A medida visa compensar a dívida do Banco Master com o IMPCG, que em 2023 investiu R$ 1,2 milhão e tem um crédito de pelo menos R$ 1,4 milhão com a instituição financeira.

Em 2025, mais de 270 pessoas, a maioria composta de servidores do município de Campo Grande, entraram com processo na Justiça contra o Banco Master, alegando dívidas impagáveis e a condição denominada “superendividamento”, resultado dos juros abusivos cobrados pela instituição.
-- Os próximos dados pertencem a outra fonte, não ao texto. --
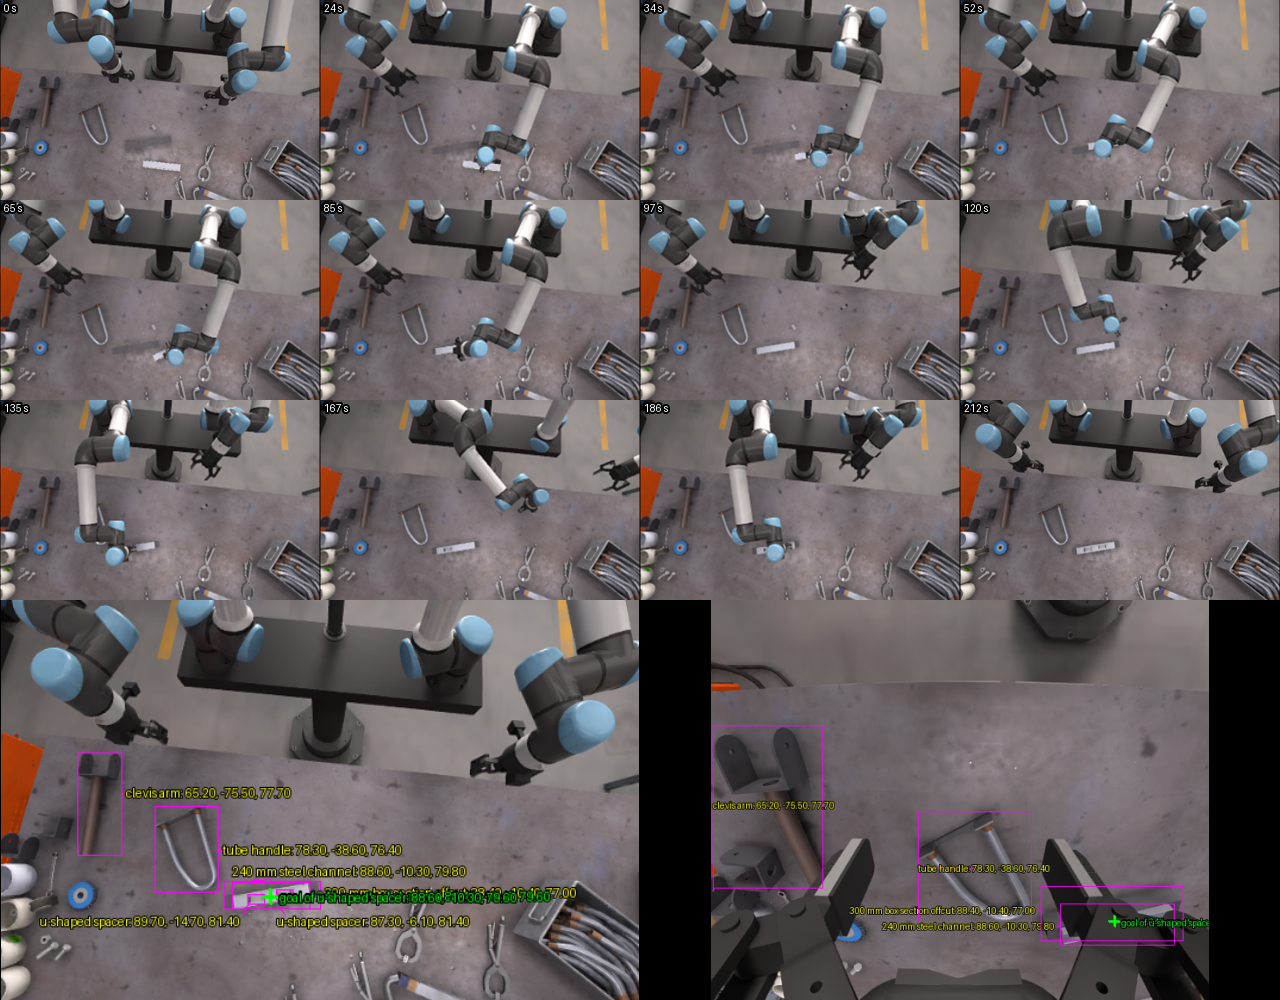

Esta era uma armadilha que levava o servidor a pensar que estava entrando em um crédito consignado, mas, na verdade, estava sacando dinheiro do cartão de crédito, pagando apenas o valor mínimo descontado em seu salário e vendo essa dívida explodir pelo uso do crédito rotativo do Banco Master.

Lei

A lei nº 9.717/1998 obriga União, estados, Distrito Federal e os municípios a cobrirem eventuais insuficiências financeiras, caso faltem recursos para pagamento de benefícios previdenciários. Por enquanto, o Governo Federal entende que não há necessidade imediata de aporte decorrente do caso Master.

Se faltar recursos nos institutos de previdência para o pagamento das aposentadorias e pensões em decorrência do caso Master, esses valores serão de responsabilidade dos Tesouros dos respectivos entes federativos.